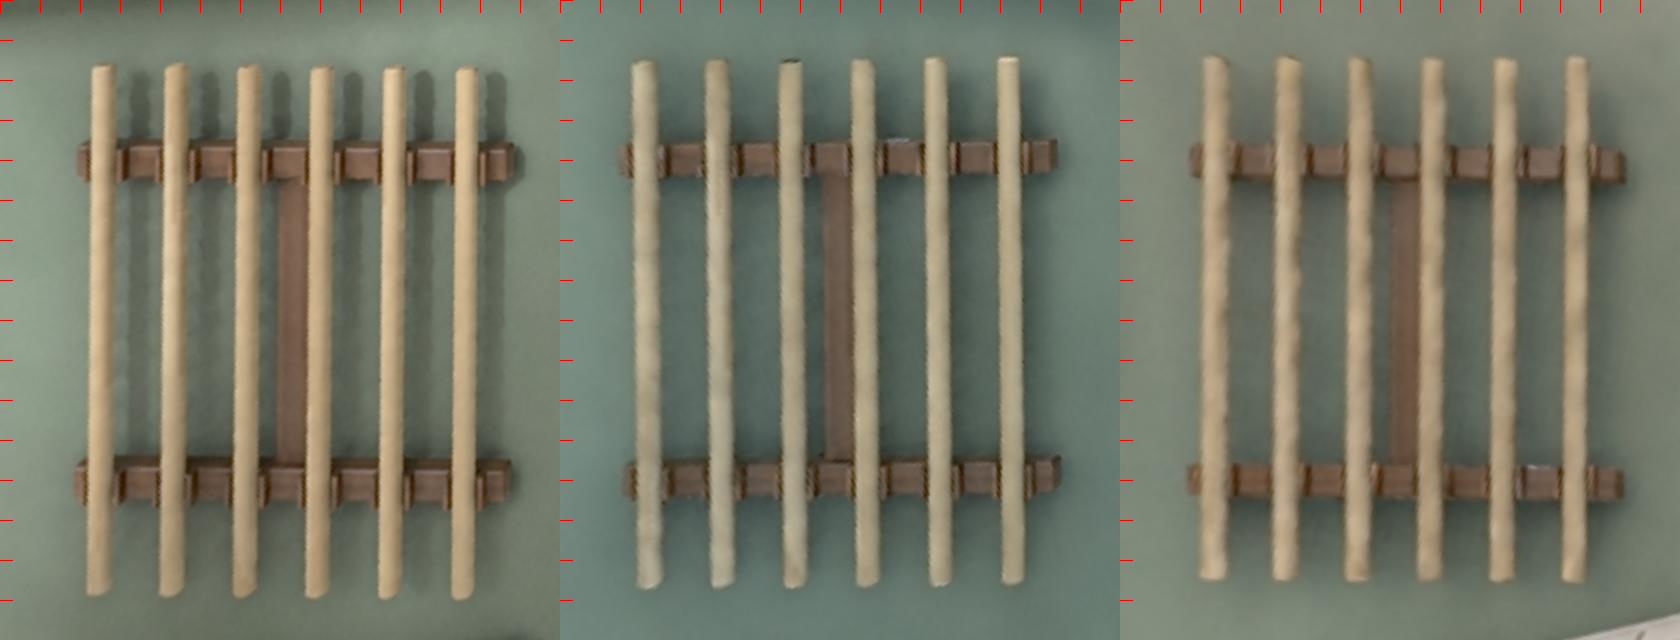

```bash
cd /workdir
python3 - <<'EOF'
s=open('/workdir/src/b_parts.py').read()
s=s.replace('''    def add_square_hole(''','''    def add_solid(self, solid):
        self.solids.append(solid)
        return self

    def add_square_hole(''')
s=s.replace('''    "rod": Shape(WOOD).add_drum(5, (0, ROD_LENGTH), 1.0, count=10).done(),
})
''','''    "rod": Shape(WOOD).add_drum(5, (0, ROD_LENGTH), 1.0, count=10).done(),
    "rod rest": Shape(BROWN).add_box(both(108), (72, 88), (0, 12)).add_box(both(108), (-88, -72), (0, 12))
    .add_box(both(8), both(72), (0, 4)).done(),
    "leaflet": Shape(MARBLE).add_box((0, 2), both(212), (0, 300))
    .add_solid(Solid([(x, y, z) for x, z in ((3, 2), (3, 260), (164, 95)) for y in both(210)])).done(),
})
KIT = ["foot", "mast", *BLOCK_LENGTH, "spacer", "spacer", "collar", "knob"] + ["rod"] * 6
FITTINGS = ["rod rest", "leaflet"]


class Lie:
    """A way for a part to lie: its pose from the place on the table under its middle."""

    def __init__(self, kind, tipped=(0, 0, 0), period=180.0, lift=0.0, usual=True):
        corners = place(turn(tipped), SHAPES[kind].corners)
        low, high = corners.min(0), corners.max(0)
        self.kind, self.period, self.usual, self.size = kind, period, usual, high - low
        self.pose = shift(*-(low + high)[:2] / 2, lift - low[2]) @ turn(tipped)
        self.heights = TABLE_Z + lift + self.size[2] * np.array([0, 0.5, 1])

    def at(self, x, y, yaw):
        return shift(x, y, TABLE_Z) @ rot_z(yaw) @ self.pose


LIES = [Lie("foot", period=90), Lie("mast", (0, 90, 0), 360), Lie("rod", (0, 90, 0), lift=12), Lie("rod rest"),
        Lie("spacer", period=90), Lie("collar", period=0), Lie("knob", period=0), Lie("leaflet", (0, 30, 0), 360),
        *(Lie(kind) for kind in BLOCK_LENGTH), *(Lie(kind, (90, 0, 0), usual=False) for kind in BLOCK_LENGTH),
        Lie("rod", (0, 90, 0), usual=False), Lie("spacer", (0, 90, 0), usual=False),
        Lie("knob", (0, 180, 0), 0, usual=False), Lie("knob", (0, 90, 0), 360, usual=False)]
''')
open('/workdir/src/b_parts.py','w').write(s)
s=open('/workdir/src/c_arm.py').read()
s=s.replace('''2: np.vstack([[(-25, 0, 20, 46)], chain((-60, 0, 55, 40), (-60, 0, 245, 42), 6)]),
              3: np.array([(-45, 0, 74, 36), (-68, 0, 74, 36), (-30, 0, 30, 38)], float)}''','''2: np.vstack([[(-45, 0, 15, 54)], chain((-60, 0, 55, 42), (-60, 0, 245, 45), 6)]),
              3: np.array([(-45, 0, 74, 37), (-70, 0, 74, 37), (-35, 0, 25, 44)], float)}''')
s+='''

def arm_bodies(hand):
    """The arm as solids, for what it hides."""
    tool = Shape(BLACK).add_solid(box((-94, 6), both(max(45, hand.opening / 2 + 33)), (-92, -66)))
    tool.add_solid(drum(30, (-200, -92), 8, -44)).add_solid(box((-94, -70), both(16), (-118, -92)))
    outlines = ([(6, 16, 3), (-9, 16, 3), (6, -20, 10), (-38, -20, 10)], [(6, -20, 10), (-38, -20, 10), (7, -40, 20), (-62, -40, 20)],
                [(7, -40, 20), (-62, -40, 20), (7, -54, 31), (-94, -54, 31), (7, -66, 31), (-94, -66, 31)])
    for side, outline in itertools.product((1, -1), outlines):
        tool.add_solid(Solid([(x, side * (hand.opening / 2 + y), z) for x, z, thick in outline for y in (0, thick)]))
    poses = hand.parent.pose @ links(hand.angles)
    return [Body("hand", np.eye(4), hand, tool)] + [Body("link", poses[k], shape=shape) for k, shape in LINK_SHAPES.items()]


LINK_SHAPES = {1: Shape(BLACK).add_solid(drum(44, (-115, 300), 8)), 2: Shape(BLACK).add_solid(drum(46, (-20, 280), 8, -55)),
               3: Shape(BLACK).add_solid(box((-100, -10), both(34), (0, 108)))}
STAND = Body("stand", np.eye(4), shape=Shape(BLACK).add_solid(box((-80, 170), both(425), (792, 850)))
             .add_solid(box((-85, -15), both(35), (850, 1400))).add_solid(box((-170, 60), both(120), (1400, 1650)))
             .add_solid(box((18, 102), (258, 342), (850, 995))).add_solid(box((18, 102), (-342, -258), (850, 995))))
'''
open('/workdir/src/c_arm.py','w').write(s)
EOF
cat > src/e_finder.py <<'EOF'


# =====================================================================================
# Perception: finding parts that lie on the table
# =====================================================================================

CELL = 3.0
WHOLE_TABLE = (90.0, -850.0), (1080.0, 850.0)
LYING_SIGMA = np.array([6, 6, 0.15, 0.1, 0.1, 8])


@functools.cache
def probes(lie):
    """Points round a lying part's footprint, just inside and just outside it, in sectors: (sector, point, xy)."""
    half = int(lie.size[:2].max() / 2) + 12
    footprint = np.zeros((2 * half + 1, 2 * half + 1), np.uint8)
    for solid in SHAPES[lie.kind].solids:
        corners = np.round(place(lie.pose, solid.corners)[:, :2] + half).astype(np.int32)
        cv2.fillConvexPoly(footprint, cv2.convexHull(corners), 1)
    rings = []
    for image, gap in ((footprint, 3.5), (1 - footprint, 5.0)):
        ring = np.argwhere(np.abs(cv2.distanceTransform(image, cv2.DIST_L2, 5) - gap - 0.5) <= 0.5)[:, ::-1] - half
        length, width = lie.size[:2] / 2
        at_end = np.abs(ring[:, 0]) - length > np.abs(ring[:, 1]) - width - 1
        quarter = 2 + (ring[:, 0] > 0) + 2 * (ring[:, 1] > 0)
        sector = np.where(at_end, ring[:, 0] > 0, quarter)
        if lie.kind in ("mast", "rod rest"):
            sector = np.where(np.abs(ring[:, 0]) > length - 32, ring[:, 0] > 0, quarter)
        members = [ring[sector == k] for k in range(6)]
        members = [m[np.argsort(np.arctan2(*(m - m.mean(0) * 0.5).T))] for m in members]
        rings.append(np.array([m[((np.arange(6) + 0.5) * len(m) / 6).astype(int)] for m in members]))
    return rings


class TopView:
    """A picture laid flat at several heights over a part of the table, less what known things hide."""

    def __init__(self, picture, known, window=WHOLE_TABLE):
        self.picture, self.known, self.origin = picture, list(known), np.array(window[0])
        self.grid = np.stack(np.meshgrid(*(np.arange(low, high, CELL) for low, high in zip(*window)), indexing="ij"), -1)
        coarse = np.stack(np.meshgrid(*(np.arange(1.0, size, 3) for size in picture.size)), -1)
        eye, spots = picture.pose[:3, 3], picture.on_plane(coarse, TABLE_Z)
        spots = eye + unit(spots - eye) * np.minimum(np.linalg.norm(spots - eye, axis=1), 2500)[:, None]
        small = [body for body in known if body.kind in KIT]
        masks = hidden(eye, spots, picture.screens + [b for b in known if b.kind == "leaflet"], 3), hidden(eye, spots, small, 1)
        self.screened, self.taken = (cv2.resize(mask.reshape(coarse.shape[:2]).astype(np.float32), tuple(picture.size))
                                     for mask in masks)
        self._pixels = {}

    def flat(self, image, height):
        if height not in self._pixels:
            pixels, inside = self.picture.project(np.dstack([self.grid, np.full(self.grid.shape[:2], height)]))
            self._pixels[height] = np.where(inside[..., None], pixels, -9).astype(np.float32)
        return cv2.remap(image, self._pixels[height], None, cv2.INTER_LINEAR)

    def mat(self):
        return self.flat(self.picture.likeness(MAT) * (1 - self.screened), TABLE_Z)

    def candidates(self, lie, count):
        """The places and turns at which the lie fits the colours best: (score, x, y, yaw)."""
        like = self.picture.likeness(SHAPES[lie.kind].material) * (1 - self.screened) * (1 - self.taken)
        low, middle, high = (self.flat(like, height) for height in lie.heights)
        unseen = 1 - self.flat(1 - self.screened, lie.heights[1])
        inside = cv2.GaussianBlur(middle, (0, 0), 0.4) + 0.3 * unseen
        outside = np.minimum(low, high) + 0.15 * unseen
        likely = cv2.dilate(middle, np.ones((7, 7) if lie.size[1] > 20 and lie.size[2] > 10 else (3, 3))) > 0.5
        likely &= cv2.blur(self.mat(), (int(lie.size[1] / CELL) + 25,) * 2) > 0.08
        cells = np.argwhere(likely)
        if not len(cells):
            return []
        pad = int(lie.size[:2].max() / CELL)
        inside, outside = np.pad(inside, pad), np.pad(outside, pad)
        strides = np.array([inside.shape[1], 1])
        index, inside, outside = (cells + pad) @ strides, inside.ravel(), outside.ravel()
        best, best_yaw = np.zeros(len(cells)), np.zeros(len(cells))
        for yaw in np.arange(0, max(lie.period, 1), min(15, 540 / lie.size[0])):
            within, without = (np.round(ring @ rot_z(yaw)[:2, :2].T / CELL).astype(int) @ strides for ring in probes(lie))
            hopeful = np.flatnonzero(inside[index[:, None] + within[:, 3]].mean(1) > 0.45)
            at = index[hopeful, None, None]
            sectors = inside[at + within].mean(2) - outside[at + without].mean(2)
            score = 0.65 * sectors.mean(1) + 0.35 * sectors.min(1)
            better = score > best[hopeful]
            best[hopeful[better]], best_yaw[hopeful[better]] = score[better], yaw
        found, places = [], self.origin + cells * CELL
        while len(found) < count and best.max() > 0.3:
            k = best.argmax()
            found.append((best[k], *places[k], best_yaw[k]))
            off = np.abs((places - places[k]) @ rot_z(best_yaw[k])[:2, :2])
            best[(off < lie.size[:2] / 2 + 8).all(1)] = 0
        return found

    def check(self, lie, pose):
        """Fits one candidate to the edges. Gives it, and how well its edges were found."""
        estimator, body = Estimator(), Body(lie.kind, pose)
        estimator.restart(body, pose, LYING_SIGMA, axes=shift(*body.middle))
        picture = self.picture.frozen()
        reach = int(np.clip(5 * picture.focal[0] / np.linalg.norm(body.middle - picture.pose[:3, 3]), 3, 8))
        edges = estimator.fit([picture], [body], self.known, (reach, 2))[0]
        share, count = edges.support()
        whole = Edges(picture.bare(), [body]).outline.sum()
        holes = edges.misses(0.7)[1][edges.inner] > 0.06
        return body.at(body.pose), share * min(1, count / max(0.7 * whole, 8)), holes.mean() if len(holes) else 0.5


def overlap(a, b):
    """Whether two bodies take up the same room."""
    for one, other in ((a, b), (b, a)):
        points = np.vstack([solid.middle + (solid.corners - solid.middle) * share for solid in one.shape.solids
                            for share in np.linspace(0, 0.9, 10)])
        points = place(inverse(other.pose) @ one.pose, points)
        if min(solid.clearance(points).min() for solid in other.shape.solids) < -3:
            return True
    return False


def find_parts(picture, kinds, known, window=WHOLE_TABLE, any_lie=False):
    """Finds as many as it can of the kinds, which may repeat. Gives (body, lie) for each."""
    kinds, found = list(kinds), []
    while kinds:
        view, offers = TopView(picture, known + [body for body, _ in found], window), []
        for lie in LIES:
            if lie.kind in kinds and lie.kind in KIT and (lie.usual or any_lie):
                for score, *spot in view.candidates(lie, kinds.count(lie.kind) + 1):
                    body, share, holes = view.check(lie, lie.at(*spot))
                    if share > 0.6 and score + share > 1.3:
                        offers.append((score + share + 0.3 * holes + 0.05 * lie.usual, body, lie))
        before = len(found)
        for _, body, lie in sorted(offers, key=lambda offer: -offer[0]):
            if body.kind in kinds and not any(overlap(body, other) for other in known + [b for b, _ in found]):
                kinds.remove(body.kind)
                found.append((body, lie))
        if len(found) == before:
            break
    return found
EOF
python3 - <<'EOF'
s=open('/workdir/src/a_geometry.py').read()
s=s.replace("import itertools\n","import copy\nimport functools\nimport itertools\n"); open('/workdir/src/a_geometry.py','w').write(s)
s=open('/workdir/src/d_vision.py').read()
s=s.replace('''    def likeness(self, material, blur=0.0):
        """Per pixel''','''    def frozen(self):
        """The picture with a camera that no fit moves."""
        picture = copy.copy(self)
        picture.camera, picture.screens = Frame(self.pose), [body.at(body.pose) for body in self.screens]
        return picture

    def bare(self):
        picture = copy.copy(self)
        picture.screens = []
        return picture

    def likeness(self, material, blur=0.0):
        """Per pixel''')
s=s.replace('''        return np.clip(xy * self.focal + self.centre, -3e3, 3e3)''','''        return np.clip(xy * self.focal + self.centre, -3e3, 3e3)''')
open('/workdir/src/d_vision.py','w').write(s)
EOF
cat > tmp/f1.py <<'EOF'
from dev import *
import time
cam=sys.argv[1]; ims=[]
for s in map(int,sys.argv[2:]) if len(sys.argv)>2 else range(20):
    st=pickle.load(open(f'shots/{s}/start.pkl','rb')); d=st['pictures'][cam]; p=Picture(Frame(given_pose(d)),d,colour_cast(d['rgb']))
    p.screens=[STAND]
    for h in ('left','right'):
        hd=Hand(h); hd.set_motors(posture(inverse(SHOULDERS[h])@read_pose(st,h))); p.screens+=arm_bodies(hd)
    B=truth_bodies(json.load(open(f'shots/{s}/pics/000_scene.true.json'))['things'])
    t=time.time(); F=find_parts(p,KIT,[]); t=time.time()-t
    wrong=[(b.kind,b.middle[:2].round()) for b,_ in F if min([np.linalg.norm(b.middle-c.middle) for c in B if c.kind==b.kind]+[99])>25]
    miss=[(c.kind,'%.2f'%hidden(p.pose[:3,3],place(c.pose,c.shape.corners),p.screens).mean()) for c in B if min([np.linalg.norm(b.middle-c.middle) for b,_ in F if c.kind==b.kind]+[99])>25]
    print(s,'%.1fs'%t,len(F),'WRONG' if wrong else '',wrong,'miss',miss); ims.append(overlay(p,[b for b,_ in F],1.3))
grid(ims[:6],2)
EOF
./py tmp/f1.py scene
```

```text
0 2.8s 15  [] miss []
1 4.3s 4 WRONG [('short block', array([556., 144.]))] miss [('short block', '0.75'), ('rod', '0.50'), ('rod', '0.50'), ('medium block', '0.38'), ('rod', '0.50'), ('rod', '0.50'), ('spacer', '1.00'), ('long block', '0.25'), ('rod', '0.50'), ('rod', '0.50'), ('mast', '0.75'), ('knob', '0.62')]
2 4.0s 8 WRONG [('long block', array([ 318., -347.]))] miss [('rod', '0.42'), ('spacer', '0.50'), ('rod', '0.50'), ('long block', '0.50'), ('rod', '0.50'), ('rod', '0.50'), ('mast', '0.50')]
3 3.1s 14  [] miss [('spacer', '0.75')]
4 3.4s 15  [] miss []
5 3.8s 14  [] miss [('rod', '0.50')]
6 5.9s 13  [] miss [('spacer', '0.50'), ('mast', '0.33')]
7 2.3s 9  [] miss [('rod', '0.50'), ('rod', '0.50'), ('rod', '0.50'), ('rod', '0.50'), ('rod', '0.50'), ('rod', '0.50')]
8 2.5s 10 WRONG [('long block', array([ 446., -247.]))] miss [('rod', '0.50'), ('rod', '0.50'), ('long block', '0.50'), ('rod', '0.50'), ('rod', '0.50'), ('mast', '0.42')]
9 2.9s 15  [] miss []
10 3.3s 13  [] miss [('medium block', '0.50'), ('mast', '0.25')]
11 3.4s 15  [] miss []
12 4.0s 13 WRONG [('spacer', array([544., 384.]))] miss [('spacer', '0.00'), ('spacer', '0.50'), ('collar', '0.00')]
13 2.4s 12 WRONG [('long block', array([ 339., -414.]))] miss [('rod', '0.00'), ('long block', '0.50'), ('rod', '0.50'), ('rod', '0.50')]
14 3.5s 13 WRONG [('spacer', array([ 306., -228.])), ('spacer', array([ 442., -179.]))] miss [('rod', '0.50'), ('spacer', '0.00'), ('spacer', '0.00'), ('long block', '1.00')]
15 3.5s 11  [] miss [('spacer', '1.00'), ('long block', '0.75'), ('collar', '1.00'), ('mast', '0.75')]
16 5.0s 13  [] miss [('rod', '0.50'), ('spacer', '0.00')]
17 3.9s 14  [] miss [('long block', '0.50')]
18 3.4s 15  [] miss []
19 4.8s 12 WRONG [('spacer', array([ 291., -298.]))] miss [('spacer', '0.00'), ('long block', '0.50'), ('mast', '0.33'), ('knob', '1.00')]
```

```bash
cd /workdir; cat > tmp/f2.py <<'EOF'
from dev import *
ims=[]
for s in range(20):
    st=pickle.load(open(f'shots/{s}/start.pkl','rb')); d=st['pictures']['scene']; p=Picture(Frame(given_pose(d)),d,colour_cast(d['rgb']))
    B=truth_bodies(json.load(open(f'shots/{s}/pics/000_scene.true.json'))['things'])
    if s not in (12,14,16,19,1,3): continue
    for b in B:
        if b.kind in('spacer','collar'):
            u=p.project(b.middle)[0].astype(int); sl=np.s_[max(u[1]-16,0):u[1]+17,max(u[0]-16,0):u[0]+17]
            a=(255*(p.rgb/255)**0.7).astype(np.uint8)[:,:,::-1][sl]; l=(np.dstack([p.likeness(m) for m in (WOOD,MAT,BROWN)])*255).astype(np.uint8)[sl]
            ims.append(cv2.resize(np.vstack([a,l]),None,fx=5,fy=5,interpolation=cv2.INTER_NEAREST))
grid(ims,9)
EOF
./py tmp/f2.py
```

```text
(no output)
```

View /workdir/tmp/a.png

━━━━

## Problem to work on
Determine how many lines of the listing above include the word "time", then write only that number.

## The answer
2